Chiese orientate a est

L’orientamento delle chiese verso l’Oriente (da cui il termine stesso “orientare”) è una pratica che affonda le radici nei primi secoli del Cristianesimo e che ha trasformato l’architettura in una forma di preghiera visiva.

Il simbolismo del Sole: Cristo come “Lux Mundi”

Per i primi cristiani, la scelta della direzione non era lasciata al caso. Volgere lo sguardo a est significava guardare verso il punto in cui sorge il sole, simbolo universale di rinascita e vittoria sulle tenebre. In ambito teologico, Cristo viene identificato come il Sol Justitiae (il Sole di Giustizia) e la Lux Mundi (la Luce del Mondo).

Pregare rivolti a est significava quindi rivolgersi a Dio. San Giovanni Damasceno spiegava che, poiché Dio è luce spirituale e Cristo è il “Sole che sorge”, era naturale adorarlo in quella direzione. Inoltre, secondo una tradizione apocrifa ma molto sentita, l’Eden era situato a Oriente e il ritorno di Cristo alla fine dei tempi sarebbe avvenuto proprio da quella direzione.

La storia: dalle Costituzioni Apostoliche al Medioevo

Già nel II secolo, Tertulliano scriveva che i cristiani erano noti per pregare verso est. Tuttavia, la codificazione di questa pratica divenne più chiara con le Costituzioni Apostoliche (IV secolo), che prescrivevano che gli edifici sacri avessero l’abside — la parte dove si trova l’altare — rivolta a Oriente.

  • L’Alto Medioevo: È in questo periodo che la regola diventa quasi ferrea. Le chiese romaniche sono i migliori esempi di questo legame con l’astronomia. Gli “architetti-astronomi” del tempo usavano strumenti come l’astrolabio per identificare l’est astronomico nel giorno della posa della prima pietra.
  • Variazioni astronomiche: Molte chiese non puntano esattamente a est geografico (90°), ma verso il punto in cui sorgeva il sole nel giorno del santo patrono a cui la chiesa era dedicata. Questo creava un legame unico tra il cielo, la terra e la storia della comunità locale.

Eccezioni celebri: perché non tutte sono orientate a est?

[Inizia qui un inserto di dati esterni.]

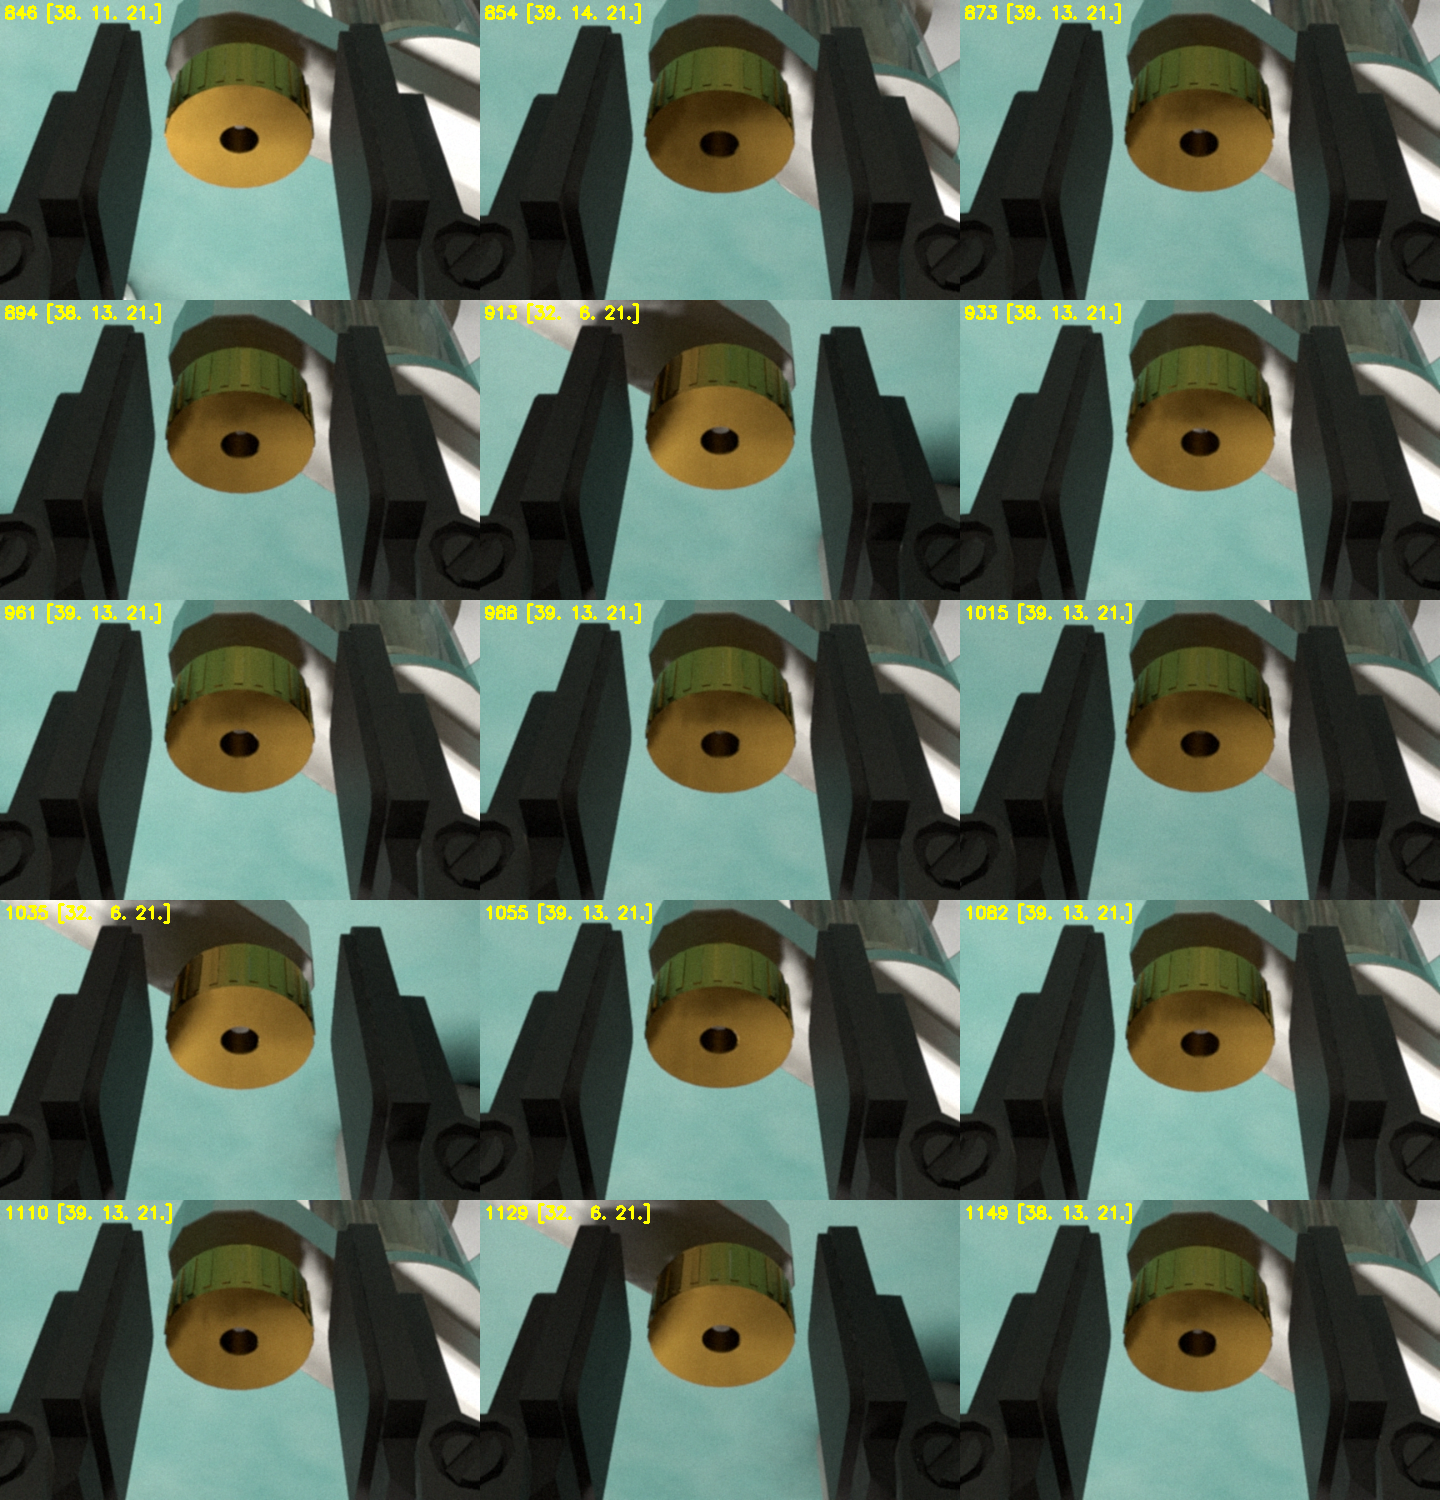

Nonostante la regola fosse chiara, esistono eccezioni famose. La Basilica di San Pietro in Vaticano, ad esempio, ha l’ingresso a est e l’altare a ovest. Questo accadde perché fu costruita sopra la necropoli dove era sepolto l’Apostolo Pietro; la topografia del luogo e la necessità di onorare il sepolcro prevalsero sulla regola dell’orientamento. In questi casi, era il celebrante a guardare verso est (quindi verso l’ingresso), officiando “verso il popolo”.

Chiese orientate a est: il segreto della luce

Con il tempo, specialmente dopo il Concilio di Trento e ancor più dopo il Concilio Vaticano II, questa rigida necessità architettonica è venuta meno, lasciando spazio a esigenze urbanistiche e funzionali.

Un legame tra terra e cielo: chiese orientate a est

C’è qualcosa di profondamente poetico nel pensare che, per secoli, intere generazioni abbiano costruito cattedrali seguendo il ritmo degli astri. Entrare in una chiesa orientata significa partecipare a un dialogo cosmico. Quando i raggi dell’alba filtrano dalle monofore dell’abside, non stanno solo illuminando una stanza; stanno celebrando un rito di speranza che si ripete da millenni.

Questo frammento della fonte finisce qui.